Scientists of this premier research institute under the Centre for Scientific and Industrial Research are on a fast track to make the plant commercially viable in India, especially the Northeast through seedling propagation technology, through extraction of its oil, in great demand in the perfumery and the pharmaceutical industries.

Subhan C. Nath, chief scientist of the medicinal and aromatic plant division of NEIST, said it has been established that mejankori is one of the 15 essential oil-bearing plants in the world. “Despite mejankori being indigenous to the region, this potential has not been tapped here. China and Vietnam have captured the international market in mejankori oil,” Nath said.

“The ingredient found in mejankori that is used in the perfumery industry is also found in lemon grass, extensively grown in different parts here. However, the international market for lemon grass oil dwindled as it could not compete with the cheaper and qualitatively better mejankori oil supplied by China and Vietnam,” he said.

Scientists of the division had screened all the varieties of mejankori available in this bio-diversity hotspot and found a variety, which yielded oil qualitatively better than that produced by China and Vietnam.

In 2006, NEIST got a patent for this variety after establishing its superiority. Since then, it has been working on a technology that enables largescale production of saplings, to be supplied to farmers.

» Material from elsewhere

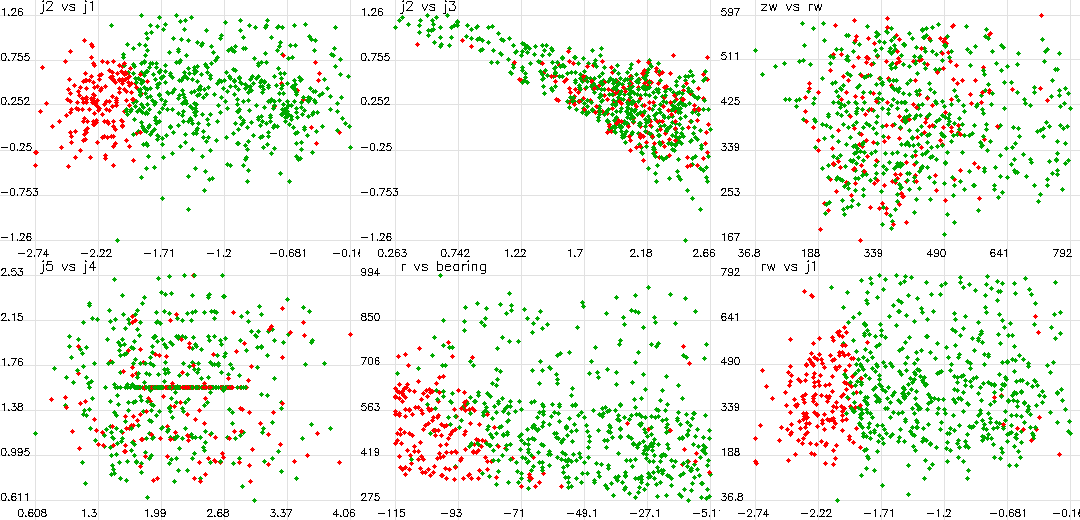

“Another factor we are working on is how to make harvesting cheap as the tree grows to quite a height. If we can work something out to make the plant grow like a tea bush, it will work wonders,” he said.

The scientists have hit upon propagation through seedlings and were mulling tissue culture propagation in which many plants can be grown through very little material from the mother plant.

Nath, however, could not say how mejankori would fare alongside tea as a cash crop in this region.

He hoped that farmers would take to it as it had great potential in the international market. “A firm in Mysore, the Natural Essential Oil Company Pvt Ltd, is the first to take this plant from us. The plant will bear the seeds after five years and if they succeed, I hope farmers here take to this more,” he said.

One litre of mejankori oil sells for Rs 800-900 in the international market.

Muga silkworm rearers no longer prefer the mejankori tree because of the greater percentage of deaths of the silkworms and subsequent losses.